You’re probably well aware of the Uber luxury car service that has been available in New York, London and a number of other cities progressively since 2010, but today the company launched its less flashy service, UberX, in London following its introduction in New York, San Francisco and Boston.
Where Uber brought chaffeur-driven top-of-the-line Mercedes, Jags and BMWs, to London a little over a year ago, UberX offers a more moderate, meaning cheaper, ride around town.
“That means you can still make an entrance at the club tonight in the backseat of an UberLux, Jag XJ or S-Class, but tomorrow morning you can nurse your hangover on the way to work in a lower-cost UberX BMW 3 Series or Toyota Prius equivalent.”
The new service compares favorably to alternatives on the market, such as minicab firm Addison Lee and the iconic London black cab, and offers fares that are considerably cheaper, it claims. Specifically, it says Addison Lee costs 40 percent more, and a black cab 30 – 50 percent more than its new UberX option, depending on the tariff.
That’s all well and good, but The Next Web likes to put things in real terms, so we asked the company for an example journey.

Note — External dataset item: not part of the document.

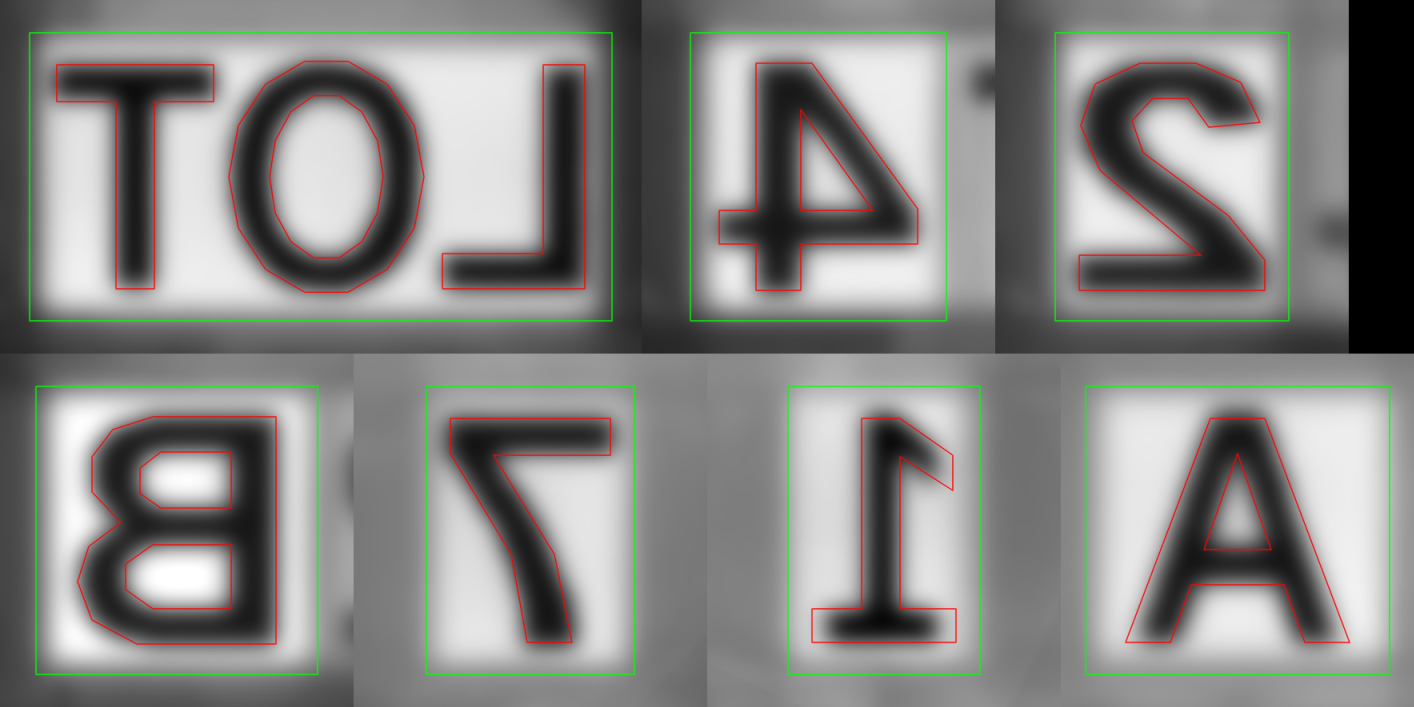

It said its roughly five mile example across town (Gresham Street, EC2V to Kensington Church Street, W8 for the London-dwellers) would cost just £13 in an UberX car, £25.20 in an Addison Lee and just under £30 in a black cab. Ryan Graves, Head of Operations at Uber, told The Next Web:
“UberX is going to be a game changer in London, with prices at least 30 percent less expensive than a classic black cab, the service will likely be in extremely high demand. Our team is grinding around the clock to get more cars on the road.”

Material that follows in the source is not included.